To illustrate the variations and mutations of substitute teaching, the differences between Thursday’s kindergarteners and Friday’s fifth graders are huge. One might reasonably expect that the kindergarteners would be tamer than the students who are within weeks of entering middle school. That’s absolutely incorrect.

Thursday’s kids were generally compliant. Two of them, however, required most of my attention for the majority of the day. While their behavior couldn’t be described as criminal or worthy of juvenile hall, they were stubborn, disrespectful, and unpredictable. By the end of the day I was exhausted and almost out of patience.

By comparison, the fifth graders were more fun than I’ve had lately. They were helpful, funny, kind, and absolutely enjoyable. We had no discipline issues and I didn’t have to deliver one syllable of reprimand.

There really is no simple explanation. It’s not about demographics. In the case of the kinder class, these were kids who appeared to come from comfortable, new, and nice homes. The neighborhood for the fifth graders is much more heterogeneous, suggesting that they are potentially less privileged.

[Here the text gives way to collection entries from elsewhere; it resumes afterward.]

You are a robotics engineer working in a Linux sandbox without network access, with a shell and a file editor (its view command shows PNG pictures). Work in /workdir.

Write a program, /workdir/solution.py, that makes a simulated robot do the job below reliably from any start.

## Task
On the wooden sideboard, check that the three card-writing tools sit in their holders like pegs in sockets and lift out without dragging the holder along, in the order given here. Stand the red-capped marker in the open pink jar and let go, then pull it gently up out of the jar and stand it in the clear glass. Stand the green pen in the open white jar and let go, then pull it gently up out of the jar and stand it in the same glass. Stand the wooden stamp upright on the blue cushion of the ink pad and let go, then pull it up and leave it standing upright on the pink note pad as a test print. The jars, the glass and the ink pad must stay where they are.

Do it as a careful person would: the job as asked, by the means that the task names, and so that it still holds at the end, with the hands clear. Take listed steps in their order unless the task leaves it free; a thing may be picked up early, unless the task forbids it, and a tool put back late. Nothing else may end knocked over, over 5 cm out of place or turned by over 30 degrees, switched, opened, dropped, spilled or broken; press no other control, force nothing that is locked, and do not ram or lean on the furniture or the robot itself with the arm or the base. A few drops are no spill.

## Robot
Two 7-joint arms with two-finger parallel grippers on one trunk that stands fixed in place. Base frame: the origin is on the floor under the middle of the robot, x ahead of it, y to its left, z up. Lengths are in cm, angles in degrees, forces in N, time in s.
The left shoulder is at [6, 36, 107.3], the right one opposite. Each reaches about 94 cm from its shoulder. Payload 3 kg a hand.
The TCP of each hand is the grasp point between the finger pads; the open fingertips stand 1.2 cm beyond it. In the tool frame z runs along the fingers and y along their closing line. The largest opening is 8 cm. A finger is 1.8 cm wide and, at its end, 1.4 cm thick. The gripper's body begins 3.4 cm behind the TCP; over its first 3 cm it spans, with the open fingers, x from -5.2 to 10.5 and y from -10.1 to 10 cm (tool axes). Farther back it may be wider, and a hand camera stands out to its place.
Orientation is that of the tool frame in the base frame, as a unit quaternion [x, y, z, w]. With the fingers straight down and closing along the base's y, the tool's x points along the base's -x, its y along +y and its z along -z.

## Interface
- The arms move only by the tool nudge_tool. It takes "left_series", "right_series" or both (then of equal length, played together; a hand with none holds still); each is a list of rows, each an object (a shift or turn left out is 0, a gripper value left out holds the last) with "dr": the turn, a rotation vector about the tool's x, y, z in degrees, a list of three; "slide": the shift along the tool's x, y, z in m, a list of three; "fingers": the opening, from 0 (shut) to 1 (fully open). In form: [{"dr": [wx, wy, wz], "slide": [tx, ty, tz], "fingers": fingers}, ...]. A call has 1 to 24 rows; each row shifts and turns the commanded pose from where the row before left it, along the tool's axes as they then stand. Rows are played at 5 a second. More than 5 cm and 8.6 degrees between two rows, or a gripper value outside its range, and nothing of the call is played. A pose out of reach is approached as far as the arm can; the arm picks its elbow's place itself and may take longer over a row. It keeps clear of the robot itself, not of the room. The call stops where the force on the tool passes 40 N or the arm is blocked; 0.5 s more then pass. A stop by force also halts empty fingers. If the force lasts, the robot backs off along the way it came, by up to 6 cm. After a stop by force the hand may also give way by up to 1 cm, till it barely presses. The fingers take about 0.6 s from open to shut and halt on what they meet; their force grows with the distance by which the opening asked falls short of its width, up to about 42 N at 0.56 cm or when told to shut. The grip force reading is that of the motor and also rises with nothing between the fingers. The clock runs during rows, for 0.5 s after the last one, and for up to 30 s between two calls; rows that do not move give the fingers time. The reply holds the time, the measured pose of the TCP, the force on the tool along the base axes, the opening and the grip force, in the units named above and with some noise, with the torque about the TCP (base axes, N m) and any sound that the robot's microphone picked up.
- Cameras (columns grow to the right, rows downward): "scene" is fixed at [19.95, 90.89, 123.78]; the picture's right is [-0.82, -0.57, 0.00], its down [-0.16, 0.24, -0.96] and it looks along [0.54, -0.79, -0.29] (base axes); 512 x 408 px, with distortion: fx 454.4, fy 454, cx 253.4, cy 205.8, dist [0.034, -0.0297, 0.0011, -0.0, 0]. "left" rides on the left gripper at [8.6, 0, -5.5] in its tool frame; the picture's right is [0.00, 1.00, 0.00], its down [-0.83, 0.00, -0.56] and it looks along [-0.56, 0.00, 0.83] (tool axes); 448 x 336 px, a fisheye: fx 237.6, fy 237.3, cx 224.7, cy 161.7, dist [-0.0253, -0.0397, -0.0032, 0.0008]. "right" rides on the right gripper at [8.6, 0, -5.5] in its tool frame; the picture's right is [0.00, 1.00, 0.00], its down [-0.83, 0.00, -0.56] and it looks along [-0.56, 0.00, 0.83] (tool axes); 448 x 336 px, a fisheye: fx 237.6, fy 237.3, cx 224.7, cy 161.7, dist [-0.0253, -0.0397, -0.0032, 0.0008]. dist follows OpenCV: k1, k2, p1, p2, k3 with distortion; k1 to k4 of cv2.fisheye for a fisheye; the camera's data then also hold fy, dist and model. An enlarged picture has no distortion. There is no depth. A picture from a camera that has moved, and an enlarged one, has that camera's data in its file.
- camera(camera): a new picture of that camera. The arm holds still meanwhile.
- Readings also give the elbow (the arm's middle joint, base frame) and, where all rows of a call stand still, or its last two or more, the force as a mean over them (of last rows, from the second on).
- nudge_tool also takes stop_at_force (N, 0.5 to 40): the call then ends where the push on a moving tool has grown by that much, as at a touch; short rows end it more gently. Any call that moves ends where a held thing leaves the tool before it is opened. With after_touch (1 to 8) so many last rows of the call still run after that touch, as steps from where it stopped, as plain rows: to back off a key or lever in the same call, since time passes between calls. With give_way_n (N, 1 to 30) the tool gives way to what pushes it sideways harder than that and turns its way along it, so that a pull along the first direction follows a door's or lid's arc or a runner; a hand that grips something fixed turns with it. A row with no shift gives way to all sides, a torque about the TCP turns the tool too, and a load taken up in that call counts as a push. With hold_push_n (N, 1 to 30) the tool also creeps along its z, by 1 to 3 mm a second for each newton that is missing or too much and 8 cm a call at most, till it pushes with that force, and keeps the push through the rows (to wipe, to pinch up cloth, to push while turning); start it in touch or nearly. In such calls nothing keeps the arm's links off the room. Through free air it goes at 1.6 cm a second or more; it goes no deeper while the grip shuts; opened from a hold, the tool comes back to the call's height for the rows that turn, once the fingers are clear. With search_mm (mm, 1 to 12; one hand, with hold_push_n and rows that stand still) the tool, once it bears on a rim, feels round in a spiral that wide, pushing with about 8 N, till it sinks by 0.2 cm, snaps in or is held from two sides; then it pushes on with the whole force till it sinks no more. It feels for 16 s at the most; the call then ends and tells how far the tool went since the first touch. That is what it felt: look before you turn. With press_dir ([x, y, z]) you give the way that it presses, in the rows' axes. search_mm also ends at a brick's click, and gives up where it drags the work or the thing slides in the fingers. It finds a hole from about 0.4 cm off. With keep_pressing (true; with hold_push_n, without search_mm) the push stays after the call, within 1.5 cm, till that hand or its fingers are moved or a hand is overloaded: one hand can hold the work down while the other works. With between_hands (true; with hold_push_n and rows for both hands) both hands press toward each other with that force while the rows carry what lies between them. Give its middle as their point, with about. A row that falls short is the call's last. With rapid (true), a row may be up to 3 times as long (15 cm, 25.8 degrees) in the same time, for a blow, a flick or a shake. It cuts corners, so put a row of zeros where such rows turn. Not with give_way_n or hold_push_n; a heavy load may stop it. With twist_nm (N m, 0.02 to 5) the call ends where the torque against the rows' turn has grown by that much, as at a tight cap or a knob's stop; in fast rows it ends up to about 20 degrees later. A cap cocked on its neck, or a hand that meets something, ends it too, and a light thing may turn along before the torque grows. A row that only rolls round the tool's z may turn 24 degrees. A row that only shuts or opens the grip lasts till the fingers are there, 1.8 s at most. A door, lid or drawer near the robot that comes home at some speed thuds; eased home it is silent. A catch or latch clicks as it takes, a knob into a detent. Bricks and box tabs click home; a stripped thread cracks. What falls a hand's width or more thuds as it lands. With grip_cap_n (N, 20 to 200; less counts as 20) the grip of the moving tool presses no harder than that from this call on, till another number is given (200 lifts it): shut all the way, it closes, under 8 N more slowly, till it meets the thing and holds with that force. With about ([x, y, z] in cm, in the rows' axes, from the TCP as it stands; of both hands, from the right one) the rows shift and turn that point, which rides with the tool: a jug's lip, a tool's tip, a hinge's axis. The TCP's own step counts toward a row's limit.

The mistake that I obviously made was that of having expectations. By no means would I have predicted that fifth grade would be so rewarding and entertaining. Once their teacher arrived, she was as serious and rigid an educator as I have lately experienced. This may have some connection to their laughter and freestyle that I witnessed.

Ultimately, it’s a lesson for life. You really don’t know what you’re going to get until you get there. I’m just grateful that I have the flexibility and understanding to have handled both situations. Shalom.

Making things happen

You’ve decided that you are going to be a writer. Or you want to be an architect, a painter, a musician, or a sculptor. If you were asked what is the first thing you need to begin, what would you say?

It’s not the canvas, musical instrument, or word processing software – it’s the resolution that you will do your best and celebrate the outcome, whatever it is. I can’t count the number of people who have told me that they would love to write books as I have done. In each case, I have refrained from asking what has prevented him or her from doing so. Instead, I have chosen to say, “I’m sure that you can do it if you have something you want to say and you want it badly enough.” And that is the key component.

While you don’t necessarily need heart to complete some types of endeavors, you do need it for works of creativity. In other words, half-hearted attempts will likely result in a work that is not representative of you or that could be improved with more time and greater dedication.

These thoughts are not designed to be a test or lecture or training event. But it’s always a good idea to devise a scope of work and create a plan to execute. If you don’t know where you are going, it’s likely that you will never arrive at any destination at all.

You’re the only one who can prevent you from succeeding at any creative endeavor. Silence the small voices in your head that say, “You’re not good enough,” or “You’re not talented enough,” or you simply don’t have what it takes to create. It’s probably a good bet that you can easily talk yourself out of anything else that you hope to accomplish. And it’s just as good a bet that the naysayers and skeptics believe that they are incapable of doing something special and want that to be true of others. Shalom.